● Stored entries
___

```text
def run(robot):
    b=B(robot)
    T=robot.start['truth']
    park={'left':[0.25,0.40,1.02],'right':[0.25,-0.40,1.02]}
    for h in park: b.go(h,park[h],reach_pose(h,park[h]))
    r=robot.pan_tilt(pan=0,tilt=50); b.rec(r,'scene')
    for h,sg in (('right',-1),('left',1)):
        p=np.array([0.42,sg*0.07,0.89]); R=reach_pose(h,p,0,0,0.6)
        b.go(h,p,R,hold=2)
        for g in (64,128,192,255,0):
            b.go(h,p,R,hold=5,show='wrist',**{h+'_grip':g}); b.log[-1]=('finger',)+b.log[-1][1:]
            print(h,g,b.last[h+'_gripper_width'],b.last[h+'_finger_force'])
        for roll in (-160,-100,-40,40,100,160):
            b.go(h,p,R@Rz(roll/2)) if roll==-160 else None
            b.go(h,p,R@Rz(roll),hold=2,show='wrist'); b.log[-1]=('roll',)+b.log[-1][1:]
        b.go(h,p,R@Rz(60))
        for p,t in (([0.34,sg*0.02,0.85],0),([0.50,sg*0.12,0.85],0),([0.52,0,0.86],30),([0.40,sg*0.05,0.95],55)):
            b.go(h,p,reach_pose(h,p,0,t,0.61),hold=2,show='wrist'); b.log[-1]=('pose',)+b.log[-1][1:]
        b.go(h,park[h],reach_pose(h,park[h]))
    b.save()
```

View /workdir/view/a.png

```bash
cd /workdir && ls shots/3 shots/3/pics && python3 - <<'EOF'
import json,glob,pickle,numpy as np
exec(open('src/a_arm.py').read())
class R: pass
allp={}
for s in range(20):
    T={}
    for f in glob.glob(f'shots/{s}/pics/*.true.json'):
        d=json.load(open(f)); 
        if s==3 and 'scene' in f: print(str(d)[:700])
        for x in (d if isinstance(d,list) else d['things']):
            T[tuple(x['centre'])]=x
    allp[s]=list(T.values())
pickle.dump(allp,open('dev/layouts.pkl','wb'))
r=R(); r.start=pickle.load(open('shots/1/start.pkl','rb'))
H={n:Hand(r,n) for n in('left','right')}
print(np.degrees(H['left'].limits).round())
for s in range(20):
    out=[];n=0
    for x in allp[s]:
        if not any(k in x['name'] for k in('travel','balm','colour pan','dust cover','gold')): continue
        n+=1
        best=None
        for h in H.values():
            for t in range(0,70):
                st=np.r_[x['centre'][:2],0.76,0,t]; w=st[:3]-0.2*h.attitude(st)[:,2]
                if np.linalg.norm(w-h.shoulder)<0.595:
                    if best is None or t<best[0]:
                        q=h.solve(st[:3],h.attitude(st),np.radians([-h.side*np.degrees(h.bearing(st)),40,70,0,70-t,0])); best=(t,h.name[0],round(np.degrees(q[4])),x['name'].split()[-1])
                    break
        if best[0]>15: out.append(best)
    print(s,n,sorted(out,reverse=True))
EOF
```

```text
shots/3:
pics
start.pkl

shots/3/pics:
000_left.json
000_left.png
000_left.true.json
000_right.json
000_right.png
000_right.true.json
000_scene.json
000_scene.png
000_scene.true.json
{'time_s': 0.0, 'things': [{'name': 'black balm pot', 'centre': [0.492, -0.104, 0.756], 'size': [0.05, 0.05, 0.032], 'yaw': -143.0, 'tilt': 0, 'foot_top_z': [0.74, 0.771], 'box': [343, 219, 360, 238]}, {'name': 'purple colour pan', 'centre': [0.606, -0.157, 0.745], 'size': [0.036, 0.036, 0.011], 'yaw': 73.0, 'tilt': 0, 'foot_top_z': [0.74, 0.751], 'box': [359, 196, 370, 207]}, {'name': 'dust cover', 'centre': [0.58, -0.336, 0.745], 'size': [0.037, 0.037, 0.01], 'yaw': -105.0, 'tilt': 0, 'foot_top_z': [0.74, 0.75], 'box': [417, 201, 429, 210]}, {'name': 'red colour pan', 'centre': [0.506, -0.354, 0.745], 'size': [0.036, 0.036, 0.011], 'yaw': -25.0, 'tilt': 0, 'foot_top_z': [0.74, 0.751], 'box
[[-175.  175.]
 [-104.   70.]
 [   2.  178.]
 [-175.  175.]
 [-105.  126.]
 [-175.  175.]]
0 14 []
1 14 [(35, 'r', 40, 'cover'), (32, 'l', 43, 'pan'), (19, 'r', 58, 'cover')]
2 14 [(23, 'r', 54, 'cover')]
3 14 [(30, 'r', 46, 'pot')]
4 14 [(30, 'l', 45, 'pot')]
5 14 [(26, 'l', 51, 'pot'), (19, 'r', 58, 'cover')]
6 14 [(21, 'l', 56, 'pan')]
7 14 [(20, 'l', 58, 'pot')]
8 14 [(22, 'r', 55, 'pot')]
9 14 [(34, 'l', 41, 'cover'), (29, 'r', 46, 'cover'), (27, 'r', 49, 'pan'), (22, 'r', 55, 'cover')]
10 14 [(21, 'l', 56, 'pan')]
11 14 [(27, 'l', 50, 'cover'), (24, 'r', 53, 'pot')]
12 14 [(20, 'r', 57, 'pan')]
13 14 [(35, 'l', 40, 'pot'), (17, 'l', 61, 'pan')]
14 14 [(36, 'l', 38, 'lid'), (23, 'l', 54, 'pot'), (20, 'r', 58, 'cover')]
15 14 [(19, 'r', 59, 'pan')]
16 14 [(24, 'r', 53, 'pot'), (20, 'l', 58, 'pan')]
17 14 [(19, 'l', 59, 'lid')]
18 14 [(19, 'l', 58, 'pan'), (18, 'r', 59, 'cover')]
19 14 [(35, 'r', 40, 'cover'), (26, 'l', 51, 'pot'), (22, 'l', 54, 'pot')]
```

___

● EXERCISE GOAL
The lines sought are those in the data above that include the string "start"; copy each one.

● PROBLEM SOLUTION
    T=robot.start['truth']
r=R(); r.start=pickle.load(open('shots/1/start.pkl','rb'))
start.pkl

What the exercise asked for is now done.